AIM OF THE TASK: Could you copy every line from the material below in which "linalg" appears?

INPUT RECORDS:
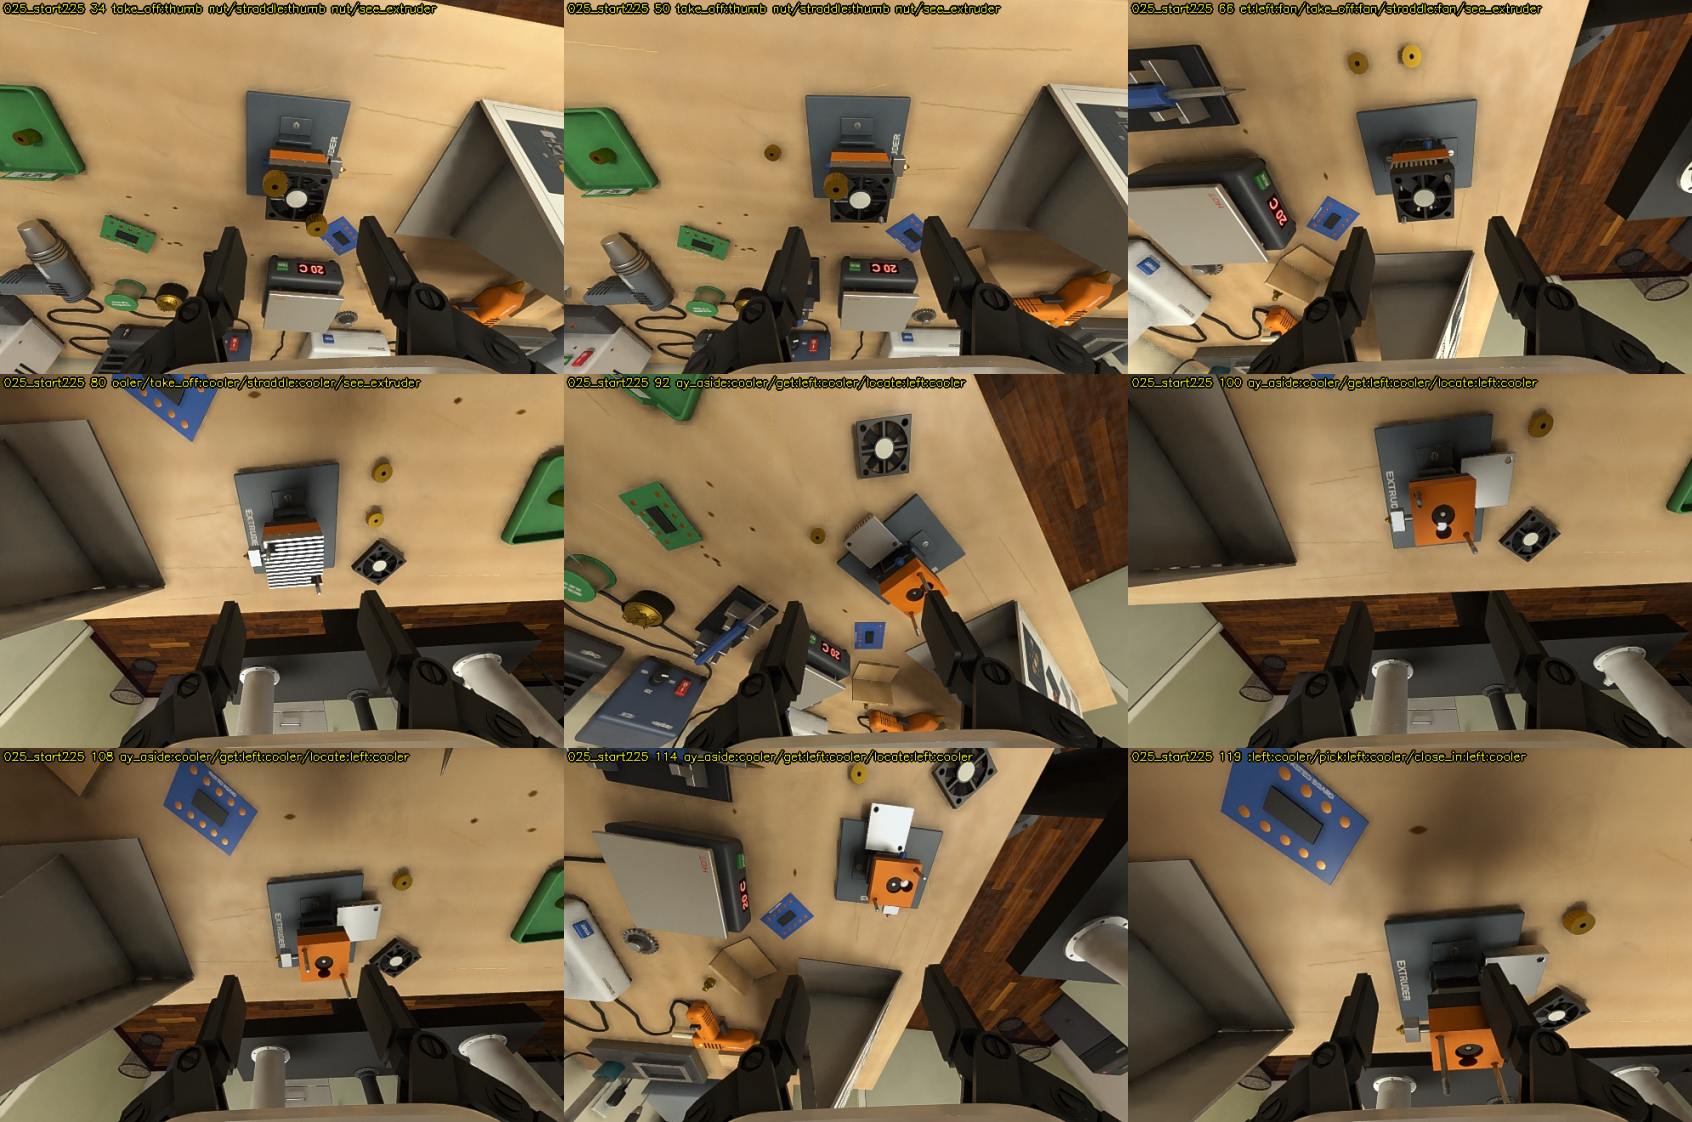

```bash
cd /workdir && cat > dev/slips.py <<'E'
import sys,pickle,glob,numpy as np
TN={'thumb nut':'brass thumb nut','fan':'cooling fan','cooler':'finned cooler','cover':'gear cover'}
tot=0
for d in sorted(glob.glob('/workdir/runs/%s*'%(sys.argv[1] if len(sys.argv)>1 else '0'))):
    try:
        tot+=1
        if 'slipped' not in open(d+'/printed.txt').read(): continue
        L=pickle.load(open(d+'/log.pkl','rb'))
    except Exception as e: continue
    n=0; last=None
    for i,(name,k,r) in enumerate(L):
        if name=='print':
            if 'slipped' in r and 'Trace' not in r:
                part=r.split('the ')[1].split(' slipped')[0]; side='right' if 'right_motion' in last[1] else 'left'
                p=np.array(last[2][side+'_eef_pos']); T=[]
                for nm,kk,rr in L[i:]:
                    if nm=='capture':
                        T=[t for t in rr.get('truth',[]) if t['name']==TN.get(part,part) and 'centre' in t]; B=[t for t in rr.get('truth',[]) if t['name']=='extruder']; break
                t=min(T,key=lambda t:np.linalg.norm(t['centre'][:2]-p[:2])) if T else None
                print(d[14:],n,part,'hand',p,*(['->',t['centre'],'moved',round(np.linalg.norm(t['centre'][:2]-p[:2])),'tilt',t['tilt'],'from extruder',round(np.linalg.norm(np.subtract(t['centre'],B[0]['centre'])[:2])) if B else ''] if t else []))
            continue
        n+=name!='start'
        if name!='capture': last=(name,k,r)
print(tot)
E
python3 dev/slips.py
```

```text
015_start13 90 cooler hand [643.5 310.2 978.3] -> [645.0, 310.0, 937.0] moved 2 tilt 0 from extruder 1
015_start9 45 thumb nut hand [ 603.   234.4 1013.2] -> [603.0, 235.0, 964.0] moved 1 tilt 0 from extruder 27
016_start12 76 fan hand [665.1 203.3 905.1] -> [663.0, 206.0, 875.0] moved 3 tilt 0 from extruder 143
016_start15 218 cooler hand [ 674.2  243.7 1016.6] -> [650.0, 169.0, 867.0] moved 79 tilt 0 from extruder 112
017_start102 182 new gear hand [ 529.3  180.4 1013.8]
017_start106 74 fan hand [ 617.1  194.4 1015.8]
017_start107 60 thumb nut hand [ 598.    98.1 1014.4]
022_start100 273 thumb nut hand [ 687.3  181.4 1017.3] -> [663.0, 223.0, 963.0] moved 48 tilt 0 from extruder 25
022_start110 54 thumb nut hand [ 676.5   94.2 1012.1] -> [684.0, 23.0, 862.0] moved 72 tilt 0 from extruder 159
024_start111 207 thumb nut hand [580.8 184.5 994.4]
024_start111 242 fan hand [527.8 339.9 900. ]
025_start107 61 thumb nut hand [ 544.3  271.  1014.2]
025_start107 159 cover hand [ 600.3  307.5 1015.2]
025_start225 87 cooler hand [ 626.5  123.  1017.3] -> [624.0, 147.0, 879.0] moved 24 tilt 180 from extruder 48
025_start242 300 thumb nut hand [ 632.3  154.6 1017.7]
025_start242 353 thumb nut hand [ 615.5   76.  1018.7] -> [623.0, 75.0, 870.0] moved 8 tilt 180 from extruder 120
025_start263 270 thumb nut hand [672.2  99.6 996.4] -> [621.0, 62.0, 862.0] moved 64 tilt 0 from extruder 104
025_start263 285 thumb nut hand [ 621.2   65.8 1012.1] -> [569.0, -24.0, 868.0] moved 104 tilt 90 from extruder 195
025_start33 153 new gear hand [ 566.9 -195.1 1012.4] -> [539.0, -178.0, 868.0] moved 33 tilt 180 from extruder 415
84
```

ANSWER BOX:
                t=min(T,key=lambda t:np.linalg.norm(t['centre'][:2]-p[:2])) if T else None
                print(d[14:],n,part,'hand',p,*(['->',t['centre'],'moved',round(np.linalg.norm(t['centre'][:2]-p[:2])),'tilt',t['tilt'],'from extruder',round(np.linalg.norm(np.subtract(t['centre'],B[0]['centre'])[:2])) if B else ''] if t else []))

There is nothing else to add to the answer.